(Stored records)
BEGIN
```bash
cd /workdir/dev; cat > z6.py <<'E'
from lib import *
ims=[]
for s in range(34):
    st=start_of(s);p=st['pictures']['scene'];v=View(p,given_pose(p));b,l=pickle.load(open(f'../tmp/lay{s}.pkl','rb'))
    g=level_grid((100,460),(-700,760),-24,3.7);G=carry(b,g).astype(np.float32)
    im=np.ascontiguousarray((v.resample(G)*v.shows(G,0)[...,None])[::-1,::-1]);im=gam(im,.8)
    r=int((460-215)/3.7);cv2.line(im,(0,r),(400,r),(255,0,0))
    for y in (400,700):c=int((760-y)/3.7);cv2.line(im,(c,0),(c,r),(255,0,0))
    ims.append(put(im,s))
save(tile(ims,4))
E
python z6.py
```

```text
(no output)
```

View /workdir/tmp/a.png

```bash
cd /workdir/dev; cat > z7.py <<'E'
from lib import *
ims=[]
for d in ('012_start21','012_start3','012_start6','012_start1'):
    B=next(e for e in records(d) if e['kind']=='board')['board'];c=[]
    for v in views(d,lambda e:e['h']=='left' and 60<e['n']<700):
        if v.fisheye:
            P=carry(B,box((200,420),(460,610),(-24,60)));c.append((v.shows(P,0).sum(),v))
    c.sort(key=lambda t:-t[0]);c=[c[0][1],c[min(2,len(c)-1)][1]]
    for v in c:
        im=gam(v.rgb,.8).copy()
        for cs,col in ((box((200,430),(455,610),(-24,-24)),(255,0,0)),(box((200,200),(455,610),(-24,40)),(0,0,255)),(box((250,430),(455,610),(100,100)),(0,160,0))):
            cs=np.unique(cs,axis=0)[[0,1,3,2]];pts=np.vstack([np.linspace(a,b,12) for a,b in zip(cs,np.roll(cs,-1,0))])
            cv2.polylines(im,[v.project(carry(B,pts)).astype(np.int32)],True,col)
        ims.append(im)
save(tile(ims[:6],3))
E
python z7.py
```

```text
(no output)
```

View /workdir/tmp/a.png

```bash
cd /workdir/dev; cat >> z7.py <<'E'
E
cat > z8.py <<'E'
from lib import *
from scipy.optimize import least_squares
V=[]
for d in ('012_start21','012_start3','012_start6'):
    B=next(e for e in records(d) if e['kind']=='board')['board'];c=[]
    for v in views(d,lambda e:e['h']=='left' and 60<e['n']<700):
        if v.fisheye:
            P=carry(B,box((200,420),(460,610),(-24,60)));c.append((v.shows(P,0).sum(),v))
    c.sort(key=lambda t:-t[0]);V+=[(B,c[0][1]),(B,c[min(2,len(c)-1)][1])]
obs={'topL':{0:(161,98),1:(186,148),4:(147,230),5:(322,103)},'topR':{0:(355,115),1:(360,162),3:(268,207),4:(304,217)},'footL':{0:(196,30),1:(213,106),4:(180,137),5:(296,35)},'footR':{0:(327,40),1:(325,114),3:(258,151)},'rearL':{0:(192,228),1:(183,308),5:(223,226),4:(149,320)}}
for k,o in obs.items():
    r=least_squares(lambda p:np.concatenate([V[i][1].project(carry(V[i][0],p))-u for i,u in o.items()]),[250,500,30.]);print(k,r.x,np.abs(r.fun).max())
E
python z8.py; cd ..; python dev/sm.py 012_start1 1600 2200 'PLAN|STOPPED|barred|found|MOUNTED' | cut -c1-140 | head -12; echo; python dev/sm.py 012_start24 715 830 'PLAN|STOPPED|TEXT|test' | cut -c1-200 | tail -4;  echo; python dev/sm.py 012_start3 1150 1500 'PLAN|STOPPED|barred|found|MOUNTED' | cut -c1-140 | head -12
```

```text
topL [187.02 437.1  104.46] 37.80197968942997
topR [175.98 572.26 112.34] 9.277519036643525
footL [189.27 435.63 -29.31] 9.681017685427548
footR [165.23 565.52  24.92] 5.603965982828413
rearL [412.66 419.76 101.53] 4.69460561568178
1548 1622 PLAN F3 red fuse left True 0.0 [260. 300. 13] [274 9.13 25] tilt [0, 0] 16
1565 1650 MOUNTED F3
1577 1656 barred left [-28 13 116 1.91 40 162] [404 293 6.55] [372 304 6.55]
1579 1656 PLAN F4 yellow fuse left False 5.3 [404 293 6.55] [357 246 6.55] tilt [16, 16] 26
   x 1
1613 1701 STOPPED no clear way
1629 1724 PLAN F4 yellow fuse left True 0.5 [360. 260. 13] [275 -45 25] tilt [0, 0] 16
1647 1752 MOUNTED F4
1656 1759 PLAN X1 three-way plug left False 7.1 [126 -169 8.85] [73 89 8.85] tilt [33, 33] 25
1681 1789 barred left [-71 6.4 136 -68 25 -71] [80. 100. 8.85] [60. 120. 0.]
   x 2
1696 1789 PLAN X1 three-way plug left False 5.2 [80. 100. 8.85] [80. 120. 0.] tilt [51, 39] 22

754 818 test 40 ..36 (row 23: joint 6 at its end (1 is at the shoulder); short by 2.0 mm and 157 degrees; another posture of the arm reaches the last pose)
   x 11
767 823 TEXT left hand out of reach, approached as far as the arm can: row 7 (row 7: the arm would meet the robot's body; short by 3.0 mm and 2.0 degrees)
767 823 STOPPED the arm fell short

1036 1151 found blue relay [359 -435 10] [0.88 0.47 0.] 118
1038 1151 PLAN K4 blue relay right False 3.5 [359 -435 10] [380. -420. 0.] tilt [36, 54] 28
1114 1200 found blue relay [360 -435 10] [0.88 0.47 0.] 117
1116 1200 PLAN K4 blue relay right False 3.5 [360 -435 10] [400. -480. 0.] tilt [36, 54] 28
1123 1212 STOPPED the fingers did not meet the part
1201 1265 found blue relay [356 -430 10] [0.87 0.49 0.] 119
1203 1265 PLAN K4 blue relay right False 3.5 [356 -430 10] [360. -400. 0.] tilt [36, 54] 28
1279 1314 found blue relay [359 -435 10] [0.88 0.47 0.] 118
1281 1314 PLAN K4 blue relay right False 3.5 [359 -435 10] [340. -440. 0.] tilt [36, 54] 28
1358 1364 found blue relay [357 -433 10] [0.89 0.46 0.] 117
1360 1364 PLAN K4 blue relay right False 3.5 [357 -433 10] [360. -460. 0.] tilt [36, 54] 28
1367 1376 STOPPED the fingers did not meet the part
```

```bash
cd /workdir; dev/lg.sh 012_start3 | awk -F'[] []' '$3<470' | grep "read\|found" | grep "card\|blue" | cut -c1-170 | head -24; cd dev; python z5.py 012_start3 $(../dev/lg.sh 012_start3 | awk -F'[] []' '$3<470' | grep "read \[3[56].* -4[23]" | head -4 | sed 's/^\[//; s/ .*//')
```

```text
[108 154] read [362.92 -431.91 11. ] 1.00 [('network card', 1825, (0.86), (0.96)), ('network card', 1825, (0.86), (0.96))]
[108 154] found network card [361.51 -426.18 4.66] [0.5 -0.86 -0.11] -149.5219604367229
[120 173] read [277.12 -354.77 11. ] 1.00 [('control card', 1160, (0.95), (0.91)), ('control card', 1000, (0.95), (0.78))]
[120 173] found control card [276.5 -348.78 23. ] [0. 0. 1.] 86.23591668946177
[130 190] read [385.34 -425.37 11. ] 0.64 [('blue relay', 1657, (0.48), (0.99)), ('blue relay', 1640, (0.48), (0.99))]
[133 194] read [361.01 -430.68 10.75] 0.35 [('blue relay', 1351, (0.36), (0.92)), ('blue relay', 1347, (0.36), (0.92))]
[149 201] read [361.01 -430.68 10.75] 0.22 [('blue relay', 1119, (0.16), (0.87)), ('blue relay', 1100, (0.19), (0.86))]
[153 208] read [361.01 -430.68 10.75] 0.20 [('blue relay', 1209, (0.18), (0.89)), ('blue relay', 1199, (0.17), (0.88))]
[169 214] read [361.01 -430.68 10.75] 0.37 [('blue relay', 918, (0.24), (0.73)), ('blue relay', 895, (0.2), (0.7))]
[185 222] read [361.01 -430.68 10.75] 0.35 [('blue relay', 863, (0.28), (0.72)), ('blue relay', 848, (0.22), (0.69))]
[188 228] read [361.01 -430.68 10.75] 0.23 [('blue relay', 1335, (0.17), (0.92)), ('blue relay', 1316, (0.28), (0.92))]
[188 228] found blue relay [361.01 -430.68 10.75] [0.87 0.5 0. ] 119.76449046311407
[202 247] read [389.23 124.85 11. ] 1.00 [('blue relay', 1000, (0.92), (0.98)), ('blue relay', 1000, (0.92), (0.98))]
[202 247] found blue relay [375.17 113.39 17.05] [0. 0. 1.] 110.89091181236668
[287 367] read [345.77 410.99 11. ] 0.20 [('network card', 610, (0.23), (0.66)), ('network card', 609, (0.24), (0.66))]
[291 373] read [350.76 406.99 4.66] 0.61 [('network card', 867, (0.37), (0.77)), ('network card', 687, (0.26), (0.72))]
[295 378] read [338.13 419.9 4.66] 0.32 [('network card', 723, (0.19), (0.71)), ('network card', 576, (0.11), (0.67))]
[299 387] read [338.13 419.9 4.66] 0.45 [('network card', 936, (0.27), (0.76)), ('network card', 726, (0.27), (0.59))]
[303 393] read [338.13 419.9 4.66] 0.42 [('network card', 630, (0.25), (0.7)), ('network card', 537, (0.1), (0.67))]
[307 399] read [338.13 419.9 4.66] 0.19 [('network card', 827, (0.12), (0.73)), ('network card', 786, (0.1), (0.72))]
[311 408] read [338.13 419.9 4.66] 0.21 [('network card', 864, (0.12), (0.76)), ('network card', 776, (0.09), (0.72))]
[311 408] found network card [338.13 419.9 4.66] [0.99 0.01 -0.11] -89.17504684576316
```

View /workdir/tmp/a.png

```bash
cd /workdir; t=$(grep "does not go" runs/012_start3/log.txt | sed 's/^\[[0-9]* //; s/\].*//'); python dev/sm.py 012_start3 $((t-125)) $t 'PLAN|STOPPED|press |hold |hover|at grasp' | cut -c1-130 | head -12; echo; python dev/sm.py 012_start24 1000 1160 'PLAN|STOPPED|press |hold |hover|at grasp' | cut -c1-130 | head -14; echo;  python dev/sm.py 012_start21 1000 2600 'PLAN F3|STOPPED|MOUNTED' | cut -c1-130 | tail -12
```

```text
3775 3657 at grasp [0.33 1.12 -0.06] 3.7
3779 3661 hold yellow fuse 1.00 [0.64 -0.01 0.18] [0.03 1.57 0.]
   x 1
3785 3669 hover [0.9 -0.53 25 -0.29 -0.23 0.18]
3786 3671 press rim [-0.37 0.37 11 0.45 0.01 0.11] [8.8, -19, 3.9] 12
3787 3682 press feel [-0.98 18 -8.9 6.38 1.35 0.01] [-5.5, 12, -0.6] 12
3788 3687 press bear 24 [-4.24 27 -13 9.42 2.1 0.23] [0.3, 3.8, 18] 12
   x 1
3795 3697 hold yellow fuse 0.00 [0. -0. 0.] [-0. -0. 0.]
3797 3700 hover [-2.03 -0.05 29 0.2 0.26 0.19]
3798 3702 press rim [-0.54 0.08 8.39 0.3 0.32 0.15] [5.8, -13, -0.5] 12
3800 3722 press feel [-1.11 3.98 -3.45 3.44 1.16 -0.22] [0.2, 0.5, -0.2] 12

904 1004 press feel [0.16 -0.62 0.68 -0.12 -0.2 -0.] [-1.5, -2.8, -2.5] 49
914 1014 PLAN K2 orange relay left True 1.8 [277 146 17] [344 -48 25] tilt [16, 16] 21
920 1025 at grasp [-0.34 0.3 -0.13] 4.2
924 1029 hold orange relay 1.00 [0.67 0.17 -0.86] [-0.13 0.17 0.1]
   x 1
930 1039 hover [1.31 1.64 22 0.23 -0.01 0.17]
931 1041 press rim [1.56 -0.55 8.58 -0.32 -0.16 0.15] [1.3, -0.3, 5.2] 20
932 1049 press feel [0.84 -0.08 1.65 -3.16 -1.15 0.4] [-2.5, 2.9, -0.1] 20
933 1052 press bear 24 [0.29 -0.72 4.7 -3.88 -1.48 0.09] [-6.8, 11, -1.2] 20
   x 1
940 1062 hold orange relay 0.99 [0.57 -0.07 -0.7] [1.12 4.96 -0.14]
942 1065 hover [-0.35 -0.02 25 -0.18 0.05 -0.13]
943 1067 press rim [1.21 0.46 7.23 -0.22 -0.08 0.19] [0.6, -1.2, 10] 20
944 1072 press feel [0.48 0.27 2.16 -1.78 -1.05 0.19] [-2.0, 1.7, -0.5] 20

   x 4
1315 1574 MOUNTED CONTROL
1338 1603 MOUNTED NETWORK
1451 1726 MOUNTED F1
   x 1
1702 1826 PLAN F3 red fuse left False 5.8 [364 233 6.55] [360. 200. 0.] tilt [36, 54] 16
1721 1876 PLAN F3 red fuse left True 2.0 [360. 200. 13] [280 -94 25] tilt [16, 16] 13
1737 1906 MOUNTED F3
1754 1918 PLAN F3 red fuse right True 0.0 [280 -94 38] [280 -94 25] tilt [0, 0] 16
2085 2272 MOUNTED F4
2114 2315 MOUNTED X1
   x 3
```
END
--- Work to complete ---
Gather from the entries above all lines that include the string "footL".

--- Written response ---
obs={'topL':{0:(161,98),1:(186,148),4:(147,230),5:(322,103)},'topR':{0:(355,115),1:(360,162),3:(268,207),4:(304,217)},'footL':{0:(196,30),1:(213,106),4:(180,137),5:(296,35)},'footR':{0:(327,40),1:(325,114),3:(258,151)},'rearL':{0:(192,228),1:(183,308),5:(223,226),4:(149,320)}}
footL [189.27 435.63 -29.31] 9.681017685427548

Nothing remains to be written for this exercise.